All smiles: Jonny Greenwood, Tom Skinner and Thom Yorke. Photo / Frank Lebon

Wall of Eyes

By The Smile

The solo projects of Radiohead members in the eight years since their last album, A Moon-Shaped Pool, have delivered mixed results. The most consistent have come from Jonny Greenwood (soundtracks for Phantom Thread and The Power of the Dog among them) and Thom Yorke’s experimental electronica album Anima and the Suspiria soundtrack.

The Smile are Yorke, Greenwood and drummer Tom Skinner, co-founder of Sons of Kemet and with a lengthy discography of appearances in numerous contemporary British avant-jazz outfits.

They broke cover with A Light for Attracting Attention (2022) which defied easy categorisation. Yorke’s signature angst and social unease was often transmitted as dreamy soulful weariness as Skinner’s dextrous rhythms uncoupled the music from rock tropes in songs embellished by strings and brass.

Warm hasn’t been an adjective often applied to Radiohead, but it was appropriate for the group’s debut.

This follow-up confirms The Smile as more than just a lockdown project but a band with an independent vision and offering unexpected arrangements: the title track’s Latin shuffle; Friend of a Friend recalling 70s sensitive singer-songwriters and early solo McCartney but disrupted by Skinner and the sweep of disturbing strings (think the Beatles’ A Day in the Life).
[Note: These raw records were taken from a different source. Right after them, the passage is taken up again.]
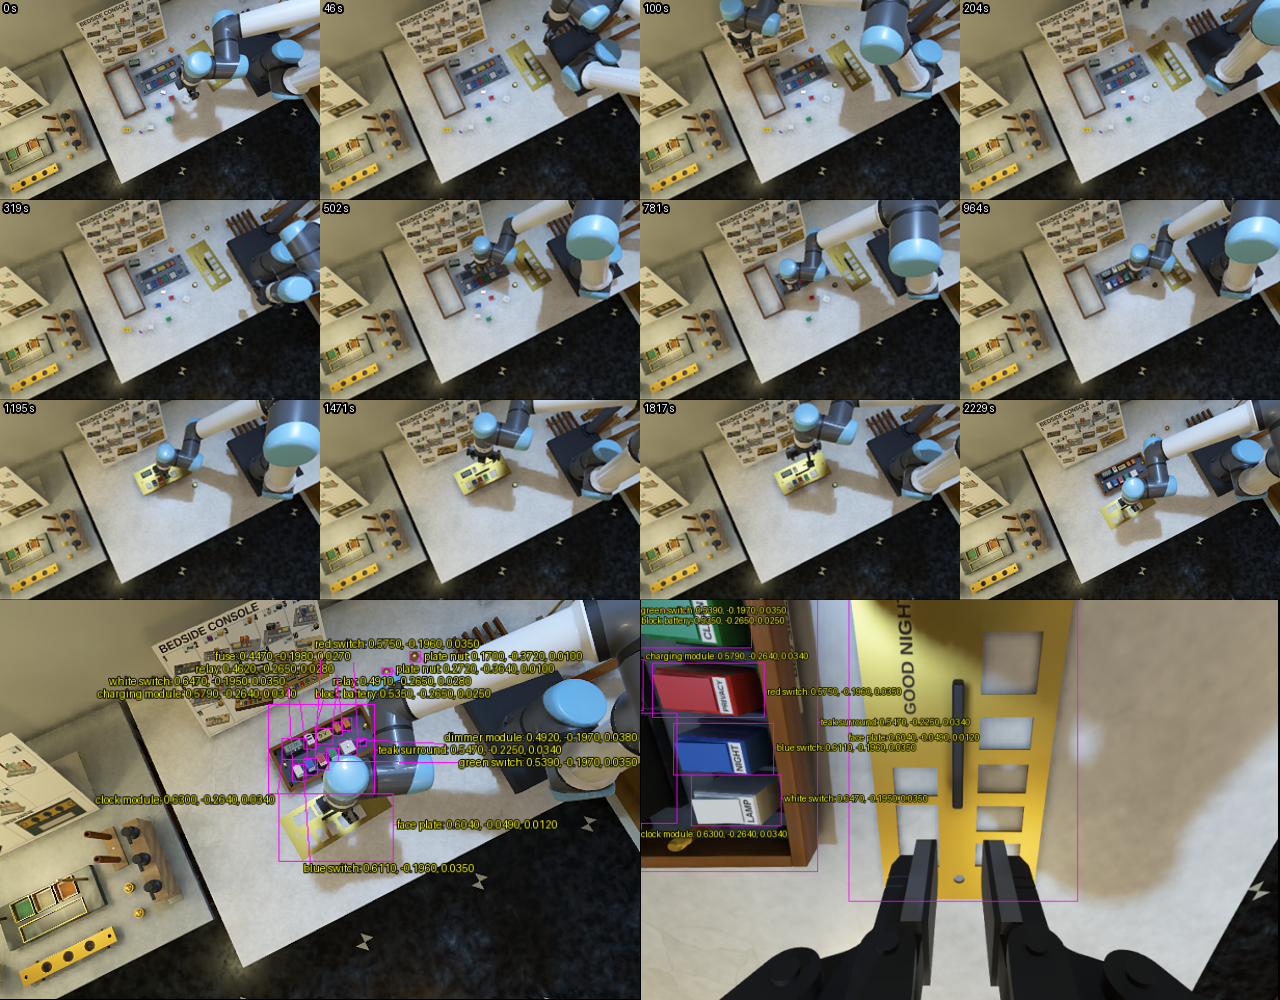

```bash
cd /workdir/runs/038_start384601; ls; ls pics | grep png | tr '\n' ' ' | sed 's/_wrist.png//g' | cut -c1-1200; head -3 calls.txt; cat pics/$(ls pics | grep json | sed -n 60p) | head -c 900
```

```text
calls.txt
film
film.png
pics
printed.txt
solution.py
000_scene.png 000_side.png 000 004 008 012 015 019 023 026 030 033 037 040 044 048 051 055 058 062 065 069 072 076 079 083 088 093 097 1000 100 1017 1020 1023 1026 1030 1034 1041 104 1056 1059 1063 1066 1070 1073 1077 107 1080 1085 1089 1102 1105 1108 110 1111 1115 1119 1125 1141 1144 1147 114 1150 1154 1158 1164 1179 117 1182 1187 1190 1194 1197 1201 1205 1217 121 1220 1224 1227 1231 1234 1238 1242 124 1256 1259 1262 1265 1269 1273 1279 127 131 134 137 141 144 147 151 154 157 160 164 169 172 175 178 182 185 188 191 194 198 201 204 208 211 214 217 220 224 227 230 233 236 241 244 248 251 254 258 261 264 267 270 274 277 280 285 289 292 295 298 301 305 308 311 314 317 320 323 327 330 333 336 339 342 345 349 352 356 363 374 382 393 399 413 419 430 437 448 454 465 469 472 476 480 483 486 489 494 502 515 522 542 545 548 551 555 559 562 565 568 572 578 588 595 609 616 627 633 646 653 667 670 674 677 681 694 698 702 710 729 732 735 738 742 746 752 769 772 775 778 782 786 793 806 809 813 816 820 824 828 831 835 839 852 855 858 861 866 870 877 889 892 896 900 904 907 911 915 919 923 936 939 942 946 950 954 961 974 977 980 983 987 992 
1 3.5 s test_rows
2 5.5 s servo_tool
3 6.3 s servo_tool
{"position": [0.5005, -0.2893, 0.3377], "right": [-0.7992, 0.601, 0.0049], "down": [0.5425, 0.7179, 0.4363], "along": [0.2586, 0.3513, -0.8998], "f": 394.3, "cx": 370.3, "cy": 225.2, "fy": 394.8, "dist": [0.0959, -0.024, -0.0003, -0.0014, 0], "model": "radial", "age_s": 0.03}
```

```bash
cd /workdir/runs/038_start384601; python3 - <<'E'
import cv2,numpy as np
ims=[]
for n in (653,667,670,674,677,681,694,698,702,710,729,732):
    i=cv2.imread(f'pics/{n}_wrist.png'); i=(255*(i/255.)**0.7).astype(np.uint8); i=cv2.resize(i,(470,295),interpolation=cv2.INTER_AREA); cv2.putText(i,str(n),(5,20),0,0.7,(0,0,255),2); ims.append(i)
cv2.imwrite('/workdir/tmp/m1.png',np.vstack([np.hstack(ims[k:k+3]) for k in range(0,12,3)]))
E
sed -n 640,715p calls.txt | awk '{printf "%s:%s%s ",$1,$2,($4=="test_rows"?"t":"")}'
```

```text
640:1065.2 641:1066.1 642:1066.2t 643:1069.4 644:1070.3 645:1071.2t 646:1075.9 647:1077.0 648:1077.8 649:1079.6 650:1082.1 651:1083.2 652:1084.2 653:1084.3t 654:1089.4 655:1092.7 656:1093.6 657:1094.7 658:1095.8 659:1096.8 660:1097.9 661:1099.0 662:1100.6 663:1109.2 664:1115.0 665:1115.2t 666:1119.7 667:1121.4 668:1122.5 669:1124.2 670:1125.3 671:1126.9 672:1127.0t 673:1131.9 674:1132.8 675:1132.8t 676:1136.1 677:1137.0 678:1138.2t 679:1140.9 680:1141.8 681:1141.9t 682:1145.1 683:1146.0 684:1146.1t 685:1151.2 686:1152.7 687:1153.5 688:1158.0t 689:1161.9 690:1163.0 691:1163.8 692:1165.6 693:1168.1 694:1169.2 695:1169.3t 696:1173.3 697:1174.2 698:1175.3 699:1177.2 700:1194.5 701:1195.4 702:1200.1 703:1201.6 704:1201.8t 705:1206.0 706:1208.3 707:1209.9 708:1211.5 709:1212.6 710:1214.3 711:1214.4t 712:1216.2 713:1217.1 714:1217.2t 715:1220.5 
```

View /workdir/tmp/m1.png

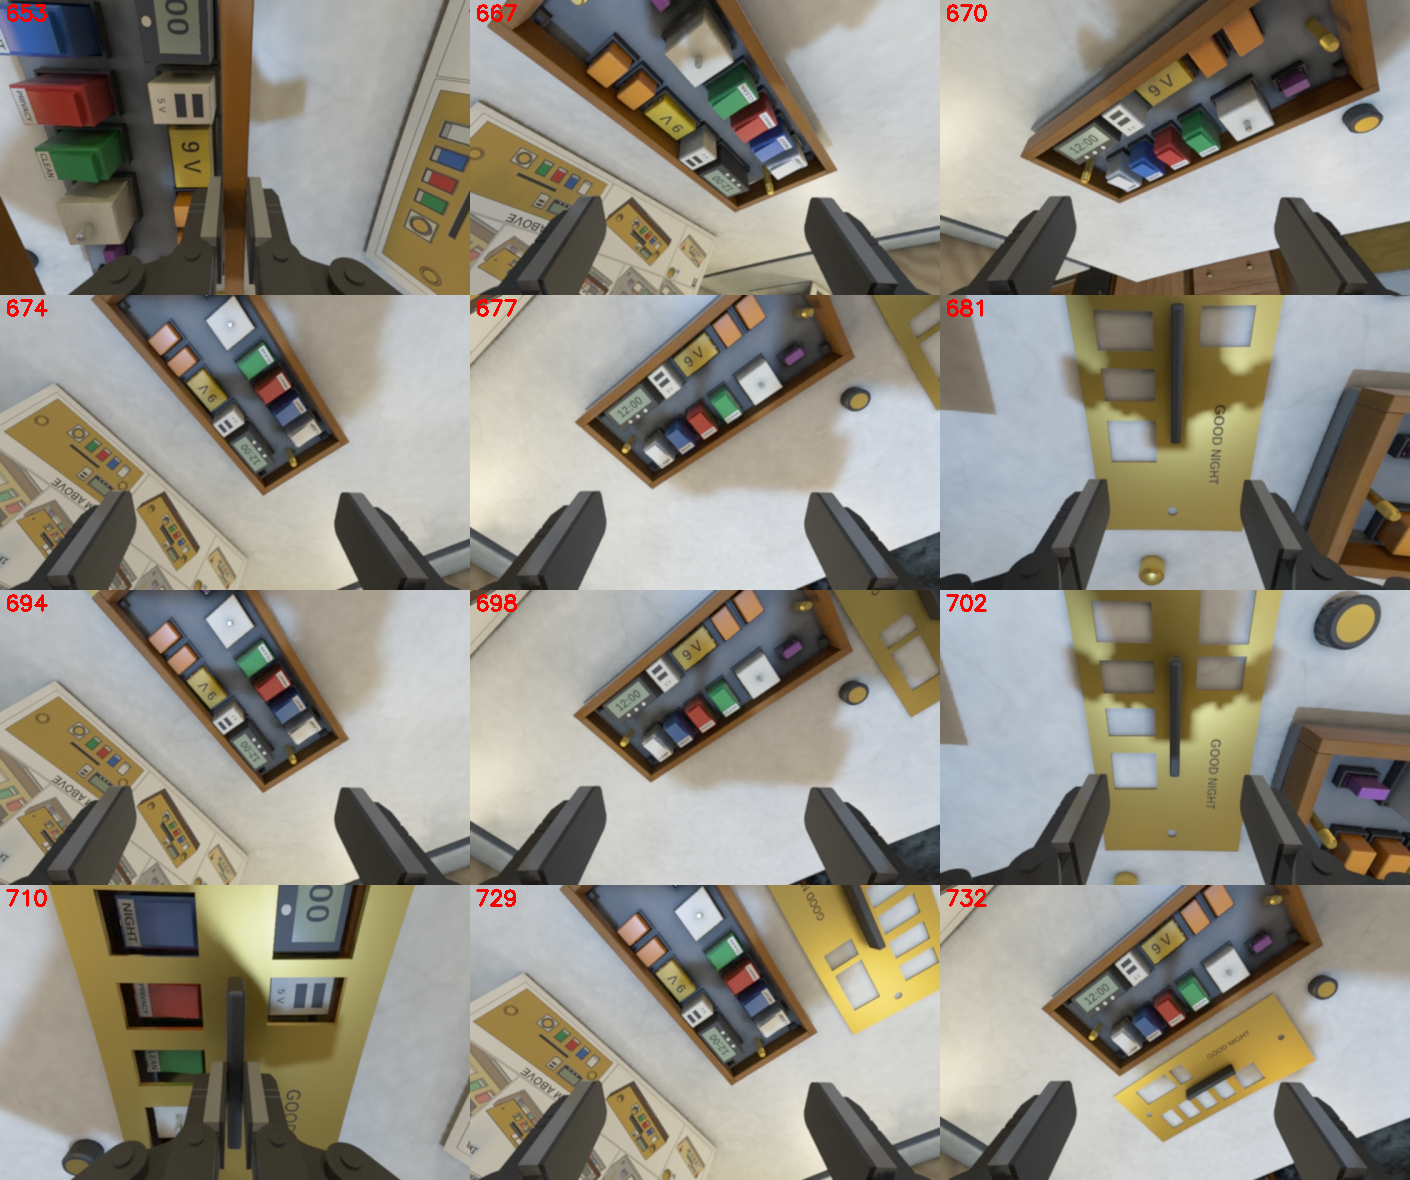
The lyrically unsettling eight-minute Bending Hectic – a woozy ballad-into-searing-Radiohead-rock – was debuted at the 2022 Montreux Jazz Festival and, as on Friend of a Friend, Greenwood also taps into Bernard Herrmann for the staggered strings.

The detail in Wall of Eyes means a double header where electronica rubs against unearthly echoed vocals and choral expansiveness (Teleharmonic). And despite Yorke writing I Quit, you feel other Radioheaders should start polishing up further solo material.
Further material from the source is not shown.